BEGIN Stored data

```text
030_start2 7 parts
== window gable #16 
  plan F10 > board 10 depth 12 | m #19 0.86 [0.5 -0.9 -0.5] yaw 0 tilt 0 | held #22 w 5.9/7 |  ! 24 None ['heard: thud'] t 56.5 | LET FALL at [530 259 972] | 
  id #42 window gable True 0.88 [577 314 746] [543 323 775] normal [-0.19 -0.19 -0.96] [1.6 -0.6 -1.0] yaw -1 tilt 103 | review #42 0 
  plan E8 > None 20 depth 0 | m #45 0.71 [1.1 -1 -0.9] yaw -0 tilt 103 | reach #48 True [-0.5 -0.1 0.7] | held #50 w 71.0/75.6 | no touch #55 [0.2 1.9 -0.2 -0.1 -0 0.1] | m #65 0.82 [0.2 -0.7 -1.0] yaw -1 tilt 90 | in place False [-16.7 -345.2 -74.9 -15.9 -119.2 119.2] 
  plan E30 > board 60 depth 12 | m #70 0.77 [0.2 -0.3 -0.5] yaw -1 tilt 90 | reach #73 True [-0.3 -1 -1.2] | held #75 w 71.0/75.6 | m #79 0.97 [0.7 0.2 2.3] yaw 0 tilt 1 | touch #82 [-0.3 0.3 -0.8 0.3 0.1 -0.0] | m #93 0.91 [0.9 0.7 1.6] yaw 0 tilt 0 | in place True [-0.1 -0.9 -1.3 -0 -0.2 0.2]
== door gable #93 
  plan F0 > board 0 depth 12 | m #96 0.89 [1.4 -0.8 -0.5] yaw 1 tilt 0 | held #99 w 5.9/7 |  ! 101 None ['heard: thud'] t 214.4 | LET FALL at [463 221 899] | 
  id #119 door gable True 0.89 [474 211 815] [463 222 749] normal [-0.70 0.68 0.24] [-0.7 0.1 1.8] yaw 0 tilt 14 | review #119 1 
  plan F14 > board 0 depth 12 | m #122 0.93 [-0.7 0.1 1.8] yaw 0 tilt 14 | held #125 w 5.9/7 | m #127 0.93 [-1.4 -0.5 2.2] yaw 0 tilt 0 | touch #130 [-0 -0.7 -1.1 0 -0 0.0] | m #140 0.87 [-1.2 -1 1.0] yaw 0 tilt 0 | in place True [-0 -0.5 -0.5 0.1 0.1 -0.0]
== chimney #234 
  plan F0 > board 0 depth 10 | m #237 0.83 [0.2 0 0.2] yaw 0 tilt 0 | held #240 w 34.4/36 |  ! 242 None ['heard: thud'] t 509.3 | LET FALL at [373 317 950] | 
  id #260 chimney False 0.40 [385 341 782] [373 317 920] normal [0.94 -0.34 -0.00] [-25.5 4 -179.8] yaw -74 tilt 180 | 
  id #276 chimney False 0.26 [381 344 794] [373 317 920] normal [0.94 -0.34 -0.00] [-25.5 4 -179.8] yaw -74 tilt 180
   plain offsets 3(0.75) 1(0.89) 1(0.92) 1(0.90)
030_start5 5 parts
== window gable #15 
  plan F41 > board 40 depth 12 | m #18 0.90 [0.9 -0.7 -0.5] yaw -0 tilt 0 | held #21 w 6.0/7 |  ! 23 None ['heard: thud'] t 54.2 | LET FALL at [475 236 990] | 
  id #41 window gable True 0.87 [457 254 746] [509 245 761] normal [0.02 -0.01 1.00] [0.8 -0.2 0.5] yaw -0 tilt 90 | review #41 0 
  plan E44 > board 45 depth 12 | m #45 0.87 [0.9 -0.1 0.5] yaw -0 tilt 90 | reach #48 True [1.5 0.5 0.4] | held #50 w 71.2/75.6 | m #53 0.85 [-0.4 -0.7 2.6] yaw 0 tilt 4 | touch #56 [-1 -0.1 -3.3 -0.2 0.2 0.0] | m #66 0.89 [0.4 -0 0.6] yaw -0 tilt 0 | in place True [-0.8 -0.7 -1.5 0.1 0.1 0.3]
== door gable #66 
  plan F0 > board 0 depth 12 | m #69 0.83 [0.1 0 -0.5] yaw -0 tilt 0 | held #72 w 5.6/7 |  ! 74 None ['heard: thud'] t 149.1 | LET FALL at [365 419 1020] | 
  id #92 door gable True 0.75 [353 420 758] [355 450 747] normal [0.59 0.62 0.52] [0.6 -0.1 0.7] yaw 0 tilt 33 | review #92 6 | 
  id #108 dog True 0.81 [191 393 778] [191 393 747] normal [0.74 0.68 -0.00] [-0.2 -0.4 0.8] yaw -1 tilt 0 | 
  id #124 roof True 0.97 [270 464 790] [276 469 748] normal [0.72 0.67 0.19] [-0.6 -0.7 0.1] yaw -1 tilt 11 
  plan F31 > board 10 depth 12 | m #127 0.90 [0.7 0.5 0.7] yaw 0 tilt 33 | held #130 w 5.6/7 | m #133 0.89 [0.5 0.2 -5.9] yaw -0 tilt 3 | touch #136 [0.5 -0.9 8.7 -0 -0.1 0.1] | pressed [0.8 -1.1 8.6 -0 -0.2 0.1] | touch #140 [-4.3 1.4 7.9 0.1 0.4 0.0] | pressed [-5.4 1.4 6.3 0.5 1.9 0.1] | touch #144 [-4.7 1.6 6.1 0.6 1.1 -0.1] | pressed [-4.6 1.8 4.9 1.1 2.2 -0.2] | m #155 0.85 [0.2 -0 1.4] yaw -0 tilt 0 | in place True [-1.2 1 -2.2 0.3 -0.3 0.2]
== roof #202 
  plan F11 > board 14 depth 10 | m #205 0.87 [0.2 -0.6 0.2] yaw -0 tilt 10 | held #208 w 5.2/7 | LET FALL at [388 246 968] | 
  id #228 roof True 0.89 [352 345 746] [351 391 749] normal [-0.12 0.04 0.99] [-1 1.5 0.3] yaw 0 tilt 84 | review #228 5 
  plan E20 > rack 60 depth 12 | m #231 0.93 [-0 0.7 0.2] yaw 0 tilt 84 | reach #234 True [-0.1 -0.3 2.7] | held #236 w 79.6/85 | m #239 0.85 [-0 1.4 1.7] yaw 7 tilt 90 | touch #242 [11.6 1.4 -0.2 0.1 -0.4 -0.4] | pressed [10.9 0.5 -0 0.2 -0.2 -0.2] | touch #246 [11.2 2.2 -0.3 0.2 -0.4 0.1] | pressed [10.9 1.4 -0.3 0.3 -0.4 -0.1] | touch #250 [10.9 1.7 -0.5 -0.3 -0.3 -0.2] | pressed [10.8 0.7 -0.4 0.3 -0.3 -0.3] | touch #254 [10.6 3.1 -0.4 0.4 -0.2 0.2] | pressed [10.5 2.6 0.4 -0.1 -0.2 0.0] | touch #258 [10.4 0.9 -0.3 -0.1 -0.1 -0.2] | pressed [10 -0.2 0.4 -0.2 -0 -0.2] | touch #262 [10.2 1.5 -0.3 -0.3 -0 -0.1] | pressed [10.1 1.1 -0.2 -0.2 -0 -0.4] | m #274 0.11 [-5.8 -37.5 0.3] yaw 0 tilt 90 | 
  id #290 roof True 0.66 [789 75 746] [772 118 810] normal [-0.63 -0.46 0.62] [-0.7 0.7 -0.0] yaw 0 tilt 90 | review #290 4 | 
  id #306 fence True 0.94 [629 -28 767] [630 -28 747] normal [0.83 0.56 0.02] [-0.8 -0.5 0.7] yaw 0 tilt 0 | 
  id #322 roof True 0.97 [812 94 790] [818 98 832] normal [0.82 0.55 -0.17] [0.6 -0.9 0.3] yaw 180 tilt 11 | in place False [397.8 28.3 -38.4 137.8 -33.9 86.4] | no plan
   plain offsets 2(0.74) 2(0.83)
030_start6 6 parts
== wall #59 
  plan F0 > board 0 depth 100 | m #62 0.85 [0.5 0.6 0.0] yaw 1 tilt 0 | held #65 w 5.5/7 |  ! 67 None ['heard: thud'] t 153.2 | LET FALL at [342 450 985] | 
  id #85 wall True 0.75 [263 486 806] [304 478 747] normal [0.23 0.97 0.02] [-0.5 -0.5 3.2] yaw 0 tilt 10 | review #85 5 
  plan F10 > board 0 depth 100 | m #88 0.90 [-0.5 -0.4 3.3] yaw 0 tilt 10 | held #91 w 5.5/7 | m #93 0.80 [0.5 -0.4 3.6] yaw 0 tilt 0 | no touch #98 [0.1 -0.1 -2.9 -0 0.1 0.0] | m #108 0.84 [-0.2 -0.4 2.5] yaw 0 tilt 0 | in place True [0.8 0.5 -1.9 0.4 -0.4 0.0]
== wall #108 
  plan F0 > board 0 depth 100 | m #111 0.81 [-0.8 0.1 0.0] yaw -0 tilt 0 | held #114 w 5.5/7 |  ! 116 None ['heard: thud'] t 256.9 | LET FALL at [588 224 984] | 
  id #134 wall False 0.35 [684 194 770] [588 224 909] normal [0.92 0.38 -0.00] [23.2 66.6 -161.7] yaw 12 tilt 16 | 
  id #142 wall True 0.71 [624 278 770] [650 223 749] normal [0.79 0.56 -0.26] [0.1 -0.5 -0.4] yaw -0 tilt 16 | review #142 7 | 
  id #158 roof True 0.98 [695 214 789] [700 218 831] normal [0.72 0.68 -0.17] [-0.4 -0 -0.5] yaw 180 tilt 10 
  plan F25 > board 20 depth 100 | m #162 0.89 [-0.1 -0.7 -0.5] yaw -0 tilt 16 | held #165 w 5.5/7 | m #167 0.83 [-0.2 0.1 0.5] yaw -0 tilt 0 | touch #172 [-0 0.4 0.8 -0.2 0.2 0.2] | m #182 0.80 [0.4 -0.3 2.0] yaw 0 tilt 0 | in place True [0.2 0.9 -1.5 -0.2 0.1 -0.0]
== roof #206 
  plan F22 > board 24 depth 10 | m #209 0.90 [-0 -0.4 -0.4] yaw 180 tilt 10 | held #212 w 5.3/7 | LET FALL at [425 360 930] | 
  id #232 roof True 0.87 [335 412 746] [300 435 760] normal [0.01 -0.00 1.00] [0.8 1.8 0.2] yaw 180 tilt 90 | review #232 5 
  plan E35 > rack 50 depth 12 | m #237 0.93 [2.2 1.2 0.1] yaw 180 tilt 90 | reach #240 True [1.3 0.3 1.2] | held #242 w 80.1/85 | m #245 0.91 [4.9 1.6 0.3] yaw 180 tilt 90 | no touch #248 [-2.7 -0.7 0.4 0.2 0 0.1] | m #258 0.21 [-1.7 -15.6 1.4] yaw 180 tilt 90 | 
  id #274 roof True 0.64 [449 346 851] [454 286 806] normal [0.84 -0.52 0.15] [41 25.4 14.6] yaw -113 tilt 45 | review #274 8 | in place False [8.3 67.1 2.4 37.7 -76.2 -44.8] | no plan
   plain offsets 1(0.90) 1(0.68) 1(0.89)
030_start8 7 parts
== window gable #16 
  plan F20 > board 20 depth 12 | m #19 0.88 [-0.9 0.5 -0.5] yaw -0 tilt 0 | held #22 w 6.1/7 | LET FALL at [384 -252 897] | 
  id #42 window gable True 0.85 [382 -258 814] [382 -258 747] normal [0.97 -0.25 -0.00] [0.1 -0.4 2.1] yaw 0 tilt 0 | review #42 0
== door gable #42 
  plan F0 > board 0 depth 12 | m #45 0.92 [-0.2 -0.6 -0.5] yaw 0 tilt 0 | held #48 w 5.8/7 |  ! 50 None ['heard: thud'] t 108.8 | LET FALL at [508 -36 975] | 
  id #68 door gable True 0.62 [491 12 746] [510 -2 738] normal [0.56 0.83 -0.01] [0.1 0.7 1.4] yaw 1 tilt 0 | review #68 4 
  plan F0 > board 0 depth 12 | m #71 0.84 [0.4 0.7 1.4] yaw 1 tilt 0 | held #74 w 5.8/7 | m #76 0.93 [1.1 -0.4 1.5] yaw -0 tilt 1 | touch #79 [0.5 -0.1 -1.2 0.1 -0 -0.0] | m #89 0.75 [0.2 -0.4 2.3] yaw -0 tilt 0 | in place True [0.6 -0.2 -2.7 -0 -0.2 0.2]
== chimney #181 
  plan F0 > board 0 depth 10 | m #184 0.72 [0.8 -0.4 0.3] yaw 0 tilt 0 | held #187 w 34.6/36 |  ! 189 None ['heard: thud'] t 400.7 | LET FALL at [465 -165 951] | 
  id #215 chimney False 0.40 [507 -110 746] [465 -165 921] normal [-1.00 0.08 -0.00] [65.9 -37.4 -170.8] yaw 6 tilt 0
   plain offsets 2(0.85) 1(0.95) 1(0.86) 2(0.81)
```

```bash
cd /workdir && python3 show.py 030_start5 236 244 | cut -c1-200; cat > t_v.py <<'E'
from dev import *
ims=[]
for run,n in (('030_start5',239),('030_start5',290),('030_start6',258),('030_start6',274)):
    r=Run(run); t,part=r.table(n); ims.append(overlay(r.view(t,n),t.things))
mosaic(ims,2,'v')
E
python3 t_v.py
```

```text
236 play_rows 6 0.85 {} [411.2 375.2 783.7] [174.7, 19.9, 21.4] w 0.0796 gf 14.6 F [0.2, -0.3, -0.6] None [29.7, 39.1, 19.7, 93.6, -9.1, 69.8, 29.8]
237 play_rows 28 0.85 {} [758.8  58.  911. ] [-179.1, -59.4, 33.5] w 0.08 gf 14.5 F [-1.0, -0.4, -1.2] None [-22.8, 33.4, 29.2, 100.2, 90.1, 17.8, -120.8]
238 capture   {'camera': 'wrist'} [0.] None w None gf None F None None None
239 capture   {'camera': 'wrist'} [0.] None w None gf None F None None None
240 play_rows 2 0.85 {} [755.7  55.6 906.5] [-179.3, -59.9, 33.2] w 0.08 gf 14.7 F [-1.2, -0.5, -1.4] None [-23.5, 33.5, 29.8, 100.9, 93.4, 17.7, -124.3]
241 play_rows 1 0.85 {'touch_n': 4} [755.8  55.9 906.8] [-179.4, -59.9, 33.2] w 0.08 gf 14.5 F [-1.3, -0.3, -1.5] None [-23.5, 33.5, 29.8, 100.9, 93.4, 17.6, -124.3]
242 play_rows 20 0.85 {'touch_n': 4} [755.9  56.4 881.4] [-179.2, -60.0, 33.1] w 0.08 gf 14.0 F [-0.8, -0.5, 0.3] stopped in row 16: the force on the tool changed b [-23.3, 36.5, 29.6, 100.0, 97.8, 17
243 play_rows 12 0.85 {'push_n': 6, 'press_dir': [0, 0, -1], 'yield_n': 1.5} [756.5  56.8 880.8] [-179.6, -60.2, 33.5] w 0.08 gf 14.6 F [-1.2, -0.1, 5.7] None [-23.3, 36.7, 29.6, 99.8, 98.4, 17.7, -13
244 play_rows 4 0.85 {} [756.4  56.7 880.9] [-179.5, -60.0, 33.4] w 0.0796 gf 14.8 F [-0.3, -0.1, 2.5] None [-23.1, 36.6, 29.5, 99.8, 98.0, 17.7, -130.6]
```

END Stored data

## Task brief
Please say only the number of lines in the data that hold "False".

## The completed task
7